Giacomo Vincenti (died 1619) was an Italian bookseller and music printer from Venice. He also spelled his name Vincenci and Vincenzi. He started printing in 1583. His partner was Ricciardo Amadino, and between 1583 and 1586 they printed about twenty books a year, mostly editions of music. Although their official partnership ended in 1586 they continued to use the same typefaces, collaborated on some editions, and held joint copyrights in others. In 1587, Vincenti published Luca Marenzio's Fourth Book of Madrigals, with the composer's dedication.

Vincenti did have competition, including the firms of Gardano, Scotto and Amadino; however his productions were more wide-ranging. He did not publish many non-musical works. He was one of the first music publishers to publish a trade list, which frequently included prices.

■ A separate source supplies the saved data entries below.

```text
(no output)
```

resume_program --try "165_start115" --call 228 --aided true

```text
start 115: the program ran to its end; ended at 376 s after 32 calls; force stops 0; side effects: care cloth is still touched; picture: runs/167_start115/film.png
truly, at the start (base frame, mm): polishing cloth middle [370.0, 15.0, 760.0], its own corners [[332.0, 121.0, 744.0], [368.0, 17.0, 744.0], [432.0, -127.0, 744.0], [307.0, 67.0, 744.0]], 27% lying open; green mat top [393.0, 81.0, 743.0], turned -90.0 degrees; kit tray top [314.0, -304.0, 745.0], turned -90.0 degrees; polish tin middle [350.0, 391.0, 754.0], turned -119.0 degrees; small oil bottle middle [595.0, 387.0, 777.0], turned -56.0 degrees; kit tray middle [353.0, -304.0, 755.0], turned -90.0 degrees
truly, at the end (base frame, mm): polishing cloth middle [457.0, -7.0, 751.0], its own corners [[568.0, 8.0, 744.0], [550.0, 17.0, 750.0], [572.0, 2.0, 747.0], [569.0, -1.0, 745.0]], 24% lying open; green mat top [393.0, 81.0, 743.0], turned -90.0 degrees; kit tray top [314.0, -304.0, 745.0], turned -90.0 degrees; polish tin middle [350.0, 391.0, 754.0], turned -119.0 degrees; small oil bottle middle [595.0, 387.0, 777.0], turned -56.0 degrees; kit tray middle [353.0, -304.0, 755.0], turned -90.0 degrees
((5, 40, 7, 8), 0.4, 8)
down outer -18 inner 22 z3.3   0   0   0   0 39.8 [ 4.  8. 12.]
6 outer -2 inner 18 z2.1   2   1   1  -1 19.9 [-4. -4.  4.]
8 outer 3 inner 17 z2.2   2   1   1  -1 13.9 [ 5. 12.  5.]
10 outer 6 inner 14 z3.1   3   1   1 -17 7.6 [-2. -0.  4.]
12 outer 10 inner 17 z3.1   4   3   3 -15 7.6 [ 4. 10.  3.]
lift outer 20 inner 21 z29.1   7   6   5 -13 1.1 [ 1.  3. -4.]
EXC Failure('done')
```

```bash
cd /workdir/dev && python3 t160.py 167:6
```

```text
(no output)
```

Vincenti used the moveable type technique of printing, however, his editions are not regarded as particularly beautiful, although they tend to be accurate.

Vincenti published the works of most of the major north Italian composers, including:
- Giovanni Croce (55 editions)
- Lodovico Grossi da Viadana (53)
- Luca Marenzio
- Giammateo Asola
- Adriano Banchieri (both his compositions and treatises)
- Stefano Bernardi
- Antonio Cifra
- Alessandro Grandi
- Felice Anerio
- Girolamo Diruta (and treatises)
- Ignazio Donati
- Ruggiero Giovannelli
- Giulio Caccini (reprint of Le nuove musiche and Euridice)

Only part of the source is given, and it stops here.